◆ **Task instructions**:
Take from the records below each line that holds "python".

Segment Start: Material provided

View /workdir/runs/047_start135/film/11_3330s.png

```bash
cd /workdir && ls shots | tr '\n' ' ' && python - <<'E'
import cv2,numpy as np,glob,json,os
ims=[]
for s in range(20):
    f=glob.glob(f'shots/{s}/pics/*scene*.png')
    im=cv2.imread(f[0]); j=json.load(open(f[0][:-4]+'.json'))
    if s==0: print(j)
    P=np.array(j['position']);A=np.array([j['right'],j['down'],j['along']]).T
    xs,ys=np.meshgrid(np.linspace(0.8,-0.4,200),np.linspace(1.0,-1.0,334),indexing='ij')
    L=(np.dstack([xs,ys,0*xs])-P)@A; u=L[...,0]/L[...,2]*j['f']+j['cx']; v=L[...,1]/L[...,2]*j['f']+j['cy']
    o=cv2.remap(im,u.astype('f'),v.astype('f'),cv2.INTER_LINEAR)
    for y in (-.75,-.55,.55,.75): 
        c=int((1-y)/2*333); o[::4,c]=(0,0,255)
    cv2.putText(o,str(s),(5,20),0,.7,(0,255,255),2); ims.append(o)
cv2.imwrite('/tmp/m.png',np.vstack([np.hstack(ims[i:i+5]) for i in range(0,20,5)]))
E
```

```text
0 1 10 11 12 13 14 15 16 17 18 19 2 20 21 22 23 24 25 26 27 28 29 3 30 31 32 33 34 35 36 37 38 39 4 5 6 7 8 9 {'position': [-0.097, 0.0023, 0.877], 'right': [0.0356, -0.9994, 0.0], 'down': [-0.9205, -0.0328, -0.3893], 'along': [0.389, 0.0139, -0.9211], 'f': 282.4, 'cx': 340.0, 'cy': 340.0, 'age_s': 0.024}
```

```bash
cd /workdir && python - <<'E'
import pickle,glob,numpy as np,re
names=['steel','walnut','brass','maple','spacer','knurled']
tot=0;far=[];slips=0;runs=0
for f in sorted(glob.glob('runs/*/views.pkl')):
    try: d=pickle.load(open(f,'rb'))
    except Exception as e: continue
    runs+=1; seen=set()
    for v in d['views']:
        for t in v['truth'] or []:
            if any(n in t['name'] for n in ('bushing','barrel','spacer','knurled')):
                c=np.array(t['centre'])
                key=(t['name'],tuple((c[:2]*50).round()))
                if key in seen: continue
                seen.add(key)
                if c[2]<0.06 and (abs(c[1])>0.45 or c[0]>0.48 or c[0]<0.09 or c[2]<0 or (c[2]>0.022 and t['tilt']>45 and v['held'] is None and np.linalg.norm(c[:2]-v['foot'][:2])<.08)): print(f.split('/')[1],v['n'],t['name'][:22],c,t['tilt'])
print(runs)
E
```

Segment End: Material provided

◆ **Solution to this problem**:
cd /workdir && ls shots | tr '\n' ' ' && python - <<'E'
cd /workdir && python - <<'E'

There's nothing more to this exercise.